Clients in crises can be quickly supported, which is the benefit of approaching a therapist trained in brief therapy (and coaching) solution methods and can find their immediate issues resolved quickly. This is the surface level of processing.
Some, the more enlightened of course, come more strategically minded, planning with a vision of where they want to be. Coaching supports that too. Some of course want to go “deep” and learn fully about themselves. Some call or consider this to be of a spiritual nature. Who knows if that is so, it matters not. Because sometimes……
b. Preservation is essential -there will be aspects of the organisation or individual that need to hold on and possibly built up or upon. If change management processes can be likened to ‘rites of passage’ then being able to spot what a needs holding on to, and ideally building it in advance of the change are essential. Strategic planning is as relevant for the individual as it is for the organisation! And part of that preserving involves the corollary…..
c. Diversity. Organisation has whole policies talking about how they ‘value diversity’ and that has a payback. It is interesting to note that the English Ash is likely to be more robust than the European species because of its diversity, it mixes of ancestors. Is that not the very essence of what it is to be English, this mongrel race?
For clients the kind of diversity I would coach and counsel would be around having a wide range of experiences and seeking out varied onions and debates. That always widens our horizons and of course our……..
d. Capabilities, which are the resources that we have at our disposal to make the change that is necessary in our lives.
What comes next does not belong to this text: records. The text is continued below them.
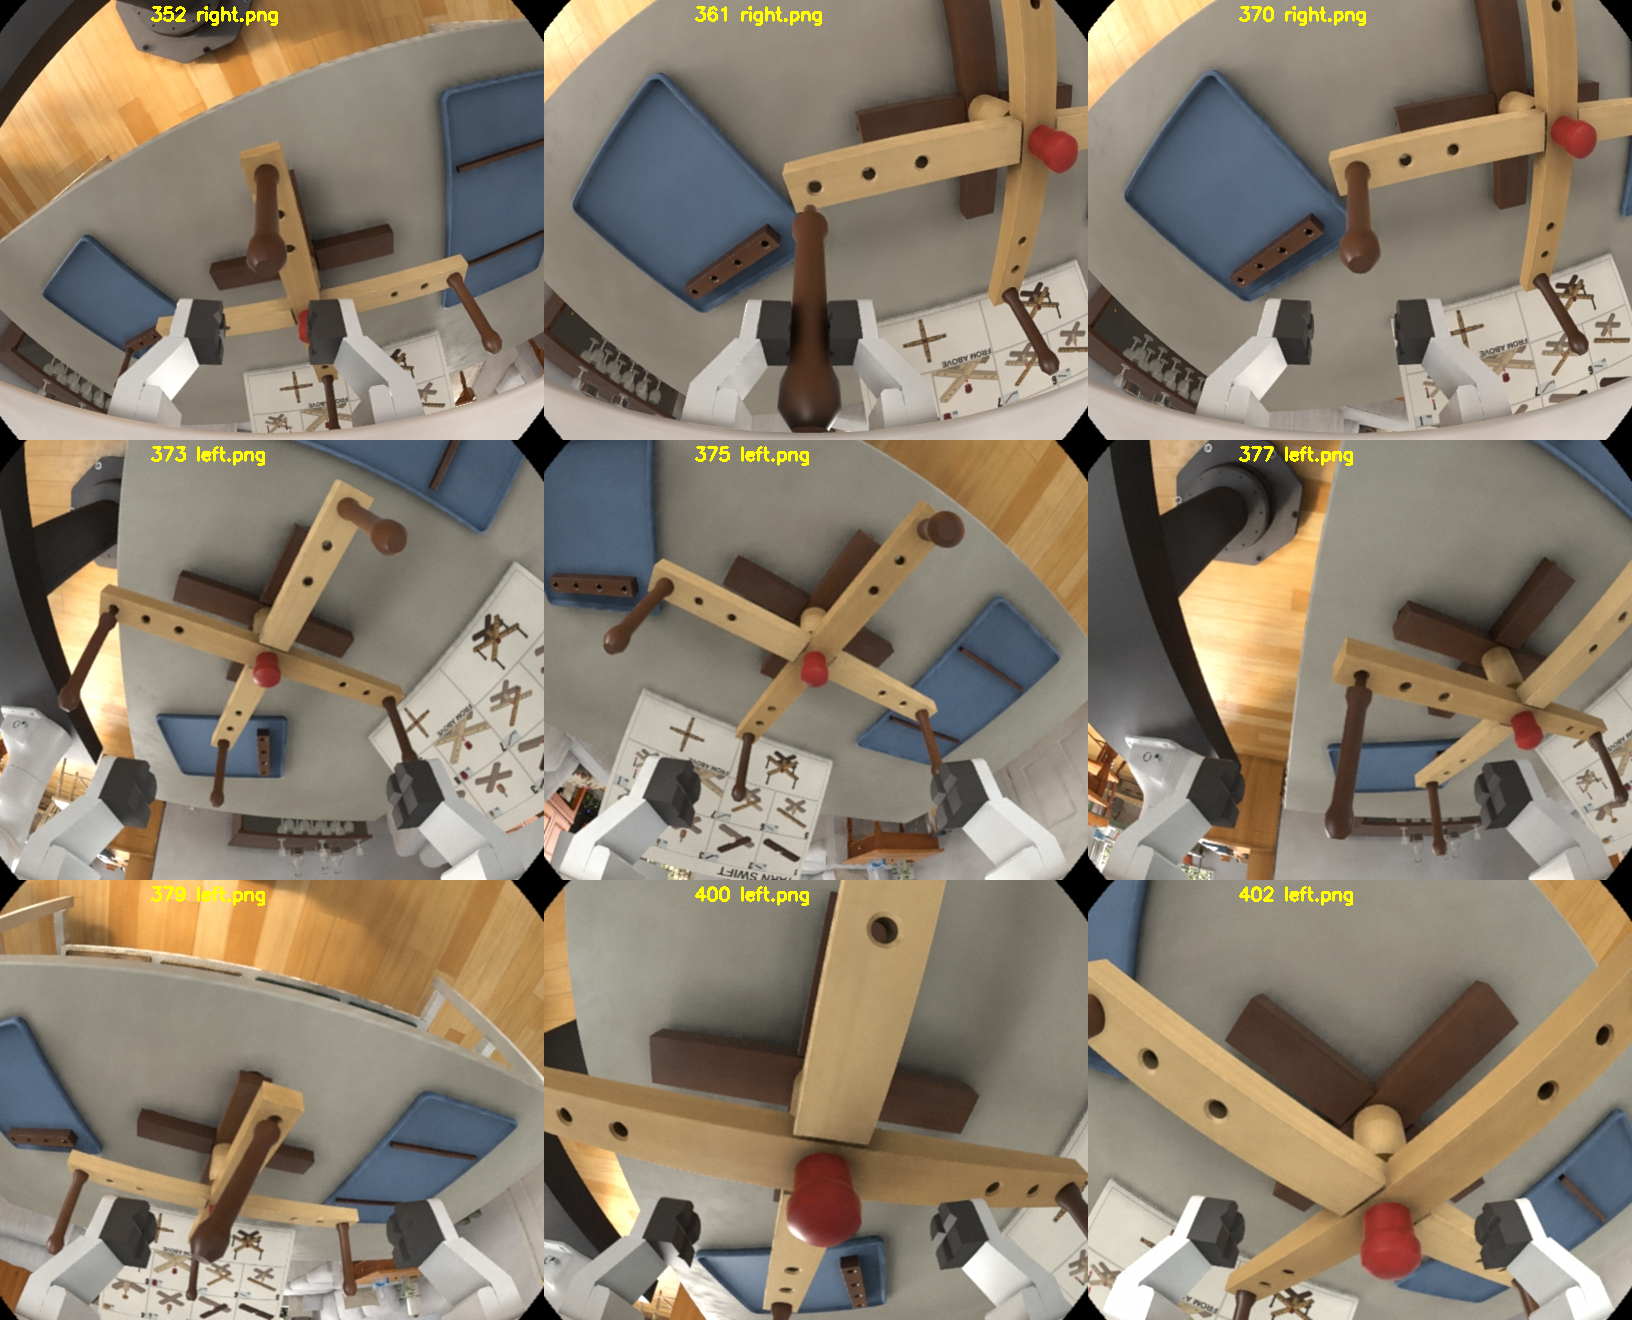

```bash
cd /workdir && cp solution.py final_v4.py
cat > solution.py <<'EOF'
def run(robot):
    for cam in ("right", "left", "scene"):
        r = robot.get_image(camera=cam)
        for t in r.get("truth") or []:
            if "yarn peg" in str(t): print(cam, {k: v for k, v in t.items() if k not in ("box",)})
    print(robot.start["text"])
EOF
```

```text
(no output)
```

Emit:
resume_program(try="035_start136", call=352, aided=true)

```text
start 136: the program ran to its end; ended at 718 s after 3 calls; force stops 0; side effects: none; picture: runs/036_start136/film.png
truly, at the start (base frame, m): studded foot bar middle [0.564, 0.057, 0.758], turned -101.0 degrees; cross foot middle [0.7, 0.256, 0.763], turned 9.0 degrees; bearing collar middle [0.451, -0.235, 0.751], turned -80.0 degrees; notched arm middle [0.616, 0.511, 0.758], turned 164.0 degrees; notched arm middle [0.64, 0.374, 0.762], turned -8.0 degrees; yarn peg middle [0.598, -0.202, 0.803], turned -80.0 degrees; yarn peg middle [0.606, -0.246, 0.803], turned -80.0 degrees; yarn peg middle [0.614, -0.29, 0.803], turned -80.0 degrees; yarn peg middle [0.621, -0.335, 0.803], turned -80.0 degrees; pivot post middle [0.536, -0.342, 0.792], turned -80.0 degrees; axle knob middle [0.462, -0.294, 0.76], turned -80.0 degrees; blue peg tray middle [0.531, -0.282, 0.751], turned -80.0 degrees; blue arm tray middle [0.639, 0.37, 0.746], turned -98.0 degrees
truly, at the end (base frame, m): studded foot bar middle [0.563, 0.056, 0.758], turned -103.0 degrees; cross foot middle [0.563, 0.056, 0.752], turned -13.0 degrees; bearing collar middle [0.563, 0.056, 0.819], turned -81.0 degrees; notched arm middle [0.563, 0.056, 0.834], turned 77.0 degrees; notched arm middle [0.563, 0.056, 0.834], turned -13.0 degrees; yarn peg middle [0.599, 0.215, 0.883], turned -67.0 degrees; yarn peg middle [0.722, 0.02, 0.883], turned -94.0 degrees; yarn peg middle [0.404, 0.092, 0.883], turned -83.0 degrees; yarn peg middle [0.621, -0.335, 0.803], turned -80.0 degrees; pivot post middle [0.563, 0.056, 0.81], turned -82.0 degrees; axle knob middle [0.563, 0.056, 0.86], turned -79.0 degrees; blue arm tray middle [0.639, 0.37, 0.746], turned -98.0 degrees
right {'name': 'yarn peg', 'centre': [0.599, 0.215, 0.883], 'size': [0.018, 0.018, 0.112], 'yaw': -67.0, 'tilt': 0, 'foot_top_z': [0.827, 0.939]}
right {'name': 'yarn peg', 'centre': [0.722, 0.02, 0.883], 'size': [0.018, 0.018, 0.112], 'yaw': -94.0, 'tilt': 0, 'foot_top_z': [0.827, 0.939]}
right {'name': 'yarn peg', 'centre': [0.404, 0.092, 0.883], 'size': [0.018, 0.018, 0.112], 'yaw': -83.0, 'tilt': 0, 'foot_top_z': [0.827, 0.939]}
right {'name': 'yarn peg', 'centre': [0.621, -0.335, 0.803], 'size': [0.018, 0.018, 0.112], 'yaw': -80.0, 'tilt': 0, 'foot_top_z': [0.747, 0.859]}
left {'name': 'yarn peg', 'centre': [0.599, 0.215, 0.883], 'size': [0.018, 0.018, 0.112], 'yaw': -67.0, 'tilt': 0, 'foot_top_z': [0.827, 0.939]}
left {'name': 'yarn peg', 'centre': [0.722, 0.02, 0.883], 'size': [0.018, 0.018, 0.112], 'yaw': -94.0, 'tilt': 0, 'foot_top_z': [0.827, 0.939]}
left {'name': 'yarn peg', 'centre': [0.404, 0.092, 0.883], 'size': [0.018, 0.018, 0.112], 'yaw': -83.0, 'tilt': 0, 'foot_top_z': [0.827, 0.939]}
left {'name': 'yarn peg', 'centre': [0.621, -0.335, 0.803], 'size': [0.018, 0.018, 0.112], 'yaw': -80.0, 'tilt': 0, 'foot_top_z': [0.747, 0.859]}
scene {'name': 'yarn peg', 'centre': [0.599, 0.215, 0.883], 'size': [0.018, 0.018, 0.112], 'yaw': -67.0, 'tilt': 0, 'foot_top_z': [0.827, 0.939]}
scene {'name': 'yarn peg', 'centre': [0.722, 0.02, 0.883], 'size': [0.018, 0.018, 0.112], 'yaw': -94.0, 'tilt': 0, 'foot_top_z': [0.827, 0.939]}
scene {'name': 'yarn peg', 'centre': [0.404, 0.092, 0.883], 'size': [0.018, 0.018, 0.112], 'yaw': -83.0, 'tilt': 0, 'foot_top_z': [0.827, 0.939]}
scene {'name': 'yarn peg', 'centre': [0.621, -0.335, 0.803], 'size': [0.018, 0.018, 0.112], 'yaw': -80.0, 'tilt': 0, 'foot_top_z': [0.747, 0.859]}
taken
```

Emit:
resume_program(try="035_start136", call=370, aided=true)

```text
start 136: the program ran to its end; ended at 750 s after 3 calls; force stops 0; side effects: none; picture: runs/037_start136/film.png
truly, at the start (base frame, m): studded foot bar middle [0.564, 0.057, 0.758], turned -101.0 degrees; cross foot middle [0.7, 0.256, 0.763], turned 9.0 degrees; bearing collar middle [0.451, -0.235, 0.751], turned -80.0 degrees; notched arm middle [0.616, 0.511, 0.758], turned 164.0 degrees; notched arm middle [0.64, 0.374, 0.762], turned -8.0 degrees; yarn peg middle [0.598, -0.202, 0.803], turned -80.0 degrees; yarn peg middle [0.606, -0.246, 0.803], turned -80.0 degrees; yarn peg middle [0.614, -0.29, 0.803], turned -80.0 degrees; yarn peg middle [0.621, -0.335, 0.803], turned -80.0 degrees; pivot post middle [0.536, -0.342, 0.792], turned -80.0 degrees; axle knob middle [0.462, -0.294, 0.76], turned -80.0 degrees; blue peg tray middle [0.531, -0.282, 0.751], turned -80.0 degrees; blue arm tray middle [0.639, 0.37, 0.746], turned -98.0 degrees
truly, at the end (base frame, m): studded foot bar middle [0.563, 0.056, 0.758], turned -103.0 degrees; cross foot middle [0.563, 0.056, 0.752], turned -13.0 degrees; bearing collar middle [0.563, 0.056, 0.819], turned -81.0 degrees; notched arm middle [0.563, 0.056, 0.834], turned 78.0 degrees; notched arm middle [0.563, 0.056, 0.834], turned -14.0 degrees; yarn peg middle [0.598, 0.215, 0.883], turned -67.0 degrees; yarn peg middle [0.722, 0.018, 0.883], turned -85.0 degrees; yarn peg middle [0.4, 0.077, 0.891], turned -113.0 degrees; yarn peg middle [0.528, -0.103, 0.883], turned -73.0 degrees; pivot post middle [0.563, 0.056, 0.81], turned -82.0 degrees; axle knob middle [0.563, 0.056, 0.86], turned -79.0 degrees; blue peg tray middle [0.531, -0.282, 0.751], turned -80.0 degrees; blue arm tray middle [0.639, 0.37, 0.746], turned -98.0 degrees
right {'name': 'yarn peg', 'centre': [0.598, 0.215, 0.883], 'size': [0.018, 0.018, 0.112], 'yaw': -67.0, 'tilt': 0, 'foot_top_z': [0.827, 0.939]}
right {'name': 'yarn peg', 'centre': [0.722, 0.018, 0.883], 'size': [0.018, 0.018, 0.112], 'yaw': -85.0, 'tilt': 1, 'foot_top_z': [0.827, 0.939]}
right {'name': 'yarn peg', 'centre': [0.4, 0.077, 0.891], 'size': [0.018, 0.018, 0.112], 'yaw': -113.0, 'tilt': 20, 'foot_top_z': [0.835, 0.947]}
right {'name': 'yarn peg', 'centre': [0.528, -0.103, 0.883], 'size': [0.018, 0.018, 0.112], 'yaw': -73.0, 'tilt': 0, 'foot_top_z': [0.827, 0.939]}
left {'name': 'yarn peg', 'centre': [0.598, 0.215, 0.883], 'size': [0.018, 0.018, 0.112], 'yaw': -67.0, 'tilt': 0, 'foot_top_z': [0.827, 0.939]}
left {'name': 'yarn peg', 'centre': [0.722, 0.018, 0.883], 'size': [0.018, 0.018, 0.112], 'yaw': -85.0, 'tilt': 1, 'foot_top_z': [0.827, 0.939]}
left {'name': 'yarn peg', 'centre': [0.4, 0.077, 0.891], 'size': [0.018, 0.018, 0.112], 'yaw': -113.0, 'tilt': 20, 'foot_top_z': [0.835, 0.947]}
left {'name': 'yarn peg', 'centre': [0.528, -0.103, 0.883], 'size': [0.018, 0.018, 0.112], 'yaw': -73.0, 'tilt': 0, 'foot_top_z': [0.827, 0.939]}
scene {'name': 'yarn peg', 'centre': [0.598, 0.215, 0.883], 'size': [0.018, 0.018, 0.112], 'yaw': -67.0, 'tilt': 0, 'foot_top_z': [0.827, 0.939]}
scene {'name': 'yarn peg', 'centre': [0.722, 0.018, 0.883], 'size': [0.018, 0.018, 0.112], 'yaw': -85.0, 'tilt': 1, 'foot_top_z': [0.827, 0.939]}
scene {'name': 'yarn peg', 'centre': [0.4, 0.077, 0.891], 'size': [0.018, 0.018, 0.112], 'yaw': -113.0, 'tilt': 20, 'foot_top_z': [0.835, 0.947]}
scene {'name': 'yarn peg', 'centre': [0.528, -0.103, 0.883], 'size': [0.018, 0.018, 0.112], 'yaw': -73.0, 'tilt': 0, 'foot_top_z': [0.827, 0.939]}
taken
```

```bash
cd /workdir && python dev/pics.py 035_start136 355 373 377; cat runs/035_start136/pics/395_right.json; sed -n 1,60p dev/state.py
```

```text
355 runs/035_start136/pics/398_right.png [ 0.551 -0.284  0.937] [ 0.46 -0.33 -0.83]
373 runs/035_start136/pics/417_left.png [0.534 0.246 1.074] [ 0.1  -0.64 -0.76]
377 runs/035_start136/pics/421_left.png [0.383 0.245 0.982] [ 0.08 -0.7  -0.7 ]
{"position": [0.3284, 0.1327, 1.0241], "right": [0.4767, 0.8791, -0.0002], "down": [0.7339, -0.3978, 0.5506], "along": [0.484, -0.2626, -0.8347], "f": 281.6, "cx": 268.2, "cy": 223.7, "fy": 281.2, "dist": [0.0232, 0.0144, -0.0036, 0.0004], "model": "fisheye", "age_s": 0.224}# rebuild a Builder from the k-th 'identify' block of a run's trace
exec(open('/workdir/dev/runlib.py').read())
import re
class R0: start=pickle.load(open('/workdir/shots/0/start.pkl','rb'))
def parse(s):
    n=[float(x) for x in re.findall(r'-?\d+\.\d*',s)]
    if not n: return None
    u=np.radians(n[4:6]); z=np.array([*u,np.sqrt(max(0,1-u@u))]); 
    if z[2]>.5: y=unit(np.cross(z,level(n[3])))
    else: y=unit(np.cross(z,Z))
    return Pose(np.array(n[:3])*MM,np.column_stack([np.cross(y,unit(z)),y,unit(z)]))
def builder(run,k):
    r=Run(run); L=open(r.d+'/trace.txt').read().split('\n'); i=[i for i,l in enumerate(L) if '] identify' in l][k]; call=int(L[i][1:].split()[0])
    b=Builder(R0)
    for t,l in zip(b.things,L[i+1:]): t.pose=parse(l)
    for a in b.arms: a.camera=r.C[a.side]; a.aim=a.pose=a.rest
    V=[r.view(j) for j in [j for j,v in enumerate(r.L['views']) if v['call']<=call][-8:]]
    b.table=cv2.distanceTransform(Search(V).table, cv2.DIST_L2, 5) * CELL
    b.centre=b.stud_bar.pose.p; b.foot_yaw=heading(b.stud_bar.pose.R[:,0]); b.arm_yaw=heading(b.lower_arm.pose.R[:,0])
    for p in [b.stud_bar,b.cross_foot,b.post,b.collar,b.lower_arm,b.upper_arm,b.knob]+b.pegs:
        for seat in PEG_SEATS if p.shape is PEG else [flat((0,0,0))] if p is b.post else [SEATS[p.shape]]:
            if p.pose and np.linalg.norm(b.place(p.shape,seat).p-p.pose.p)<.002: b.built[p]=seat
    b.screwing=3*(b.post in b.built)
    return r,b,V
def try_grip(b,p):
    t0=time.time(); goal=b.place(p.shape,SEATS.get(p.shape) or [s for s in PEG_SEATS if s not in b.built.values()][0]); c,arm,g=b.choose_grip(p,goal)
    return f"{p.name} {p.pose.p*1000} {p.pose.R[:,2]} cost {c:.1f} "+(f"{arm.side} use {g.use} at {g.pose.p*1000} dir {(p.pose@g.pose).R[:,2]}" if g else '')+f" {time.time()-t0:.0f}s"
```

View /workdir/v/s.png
The greater the stock of resources that we develop and foster, the greater will be our ability to respond to change, successfully taking advantage of opportunities.
This why companies should pay attention to their stock of capabilities, which of course they often call their “Human Resources” because that is where spare…….
e. Capacity comes from. No organisation should (although many do) endeavour to put into place a change program unless they can resource it properly. For them spare capacity often means allotting a project team, a project manager and the suitable budget too. Most dispense with this and then wonder why they fail and their stock of personal resources and often stakeholders, like customers, become depleted. That is due to poor……..
f. Management. Without the authority and power to drive through the changes they want, managers ill fail and so will their organisations.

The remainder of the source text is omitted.